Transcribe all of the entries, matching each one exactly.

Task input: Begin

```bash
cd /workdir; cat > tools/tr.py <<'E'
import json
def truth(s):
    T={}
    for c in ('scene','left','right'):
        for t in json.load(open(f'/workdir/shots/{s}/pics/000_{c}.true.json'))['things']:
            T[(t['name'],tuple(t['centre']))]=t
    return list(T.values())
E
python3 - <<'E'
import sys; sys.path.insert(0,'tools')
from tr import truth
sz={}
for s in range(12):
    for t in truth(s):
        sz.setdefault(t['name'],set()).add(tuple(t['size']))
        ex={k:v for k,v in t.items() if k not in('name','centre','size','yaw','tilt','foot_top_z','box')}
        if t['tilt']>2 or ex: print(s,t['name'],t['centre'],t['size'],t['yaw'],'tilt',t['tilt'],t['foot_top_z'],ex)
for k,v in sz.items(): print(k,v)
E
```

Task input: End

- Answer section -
```bash
cd /workdir; cat > tools/tr.py <<'E'
import json
def truth(s):
    T={}
    for c in ('scene','left','right'):
        for t in json.load(open(f'/workdir/shots/{s}/pics/000_{c}.true.json'))['things']:
            T[(t['name'],tuple(t['centre']))]=t
    return list(T.values())
E
python3 - <<'E'
import sys; sys.path.insert(0,'tools')
from tr import truth
sz={}
for s in range(12):
    for t in truth(s):
        sz.setdefault(t['name'],set()).add(tuple(t['size']))
        ex={k:v for k,v in t.items() if k not in('name','centre','size','yaw','tilt','foot_top_z','box')}
        if t['tilt']>2 or ex: print(s,t['name'],t['centre'],t['size'],t['yaw'],'tilt',t['tilt'],t['foot_top_z'],ex)
for k,v in sz.items(): print(k,v)
E
```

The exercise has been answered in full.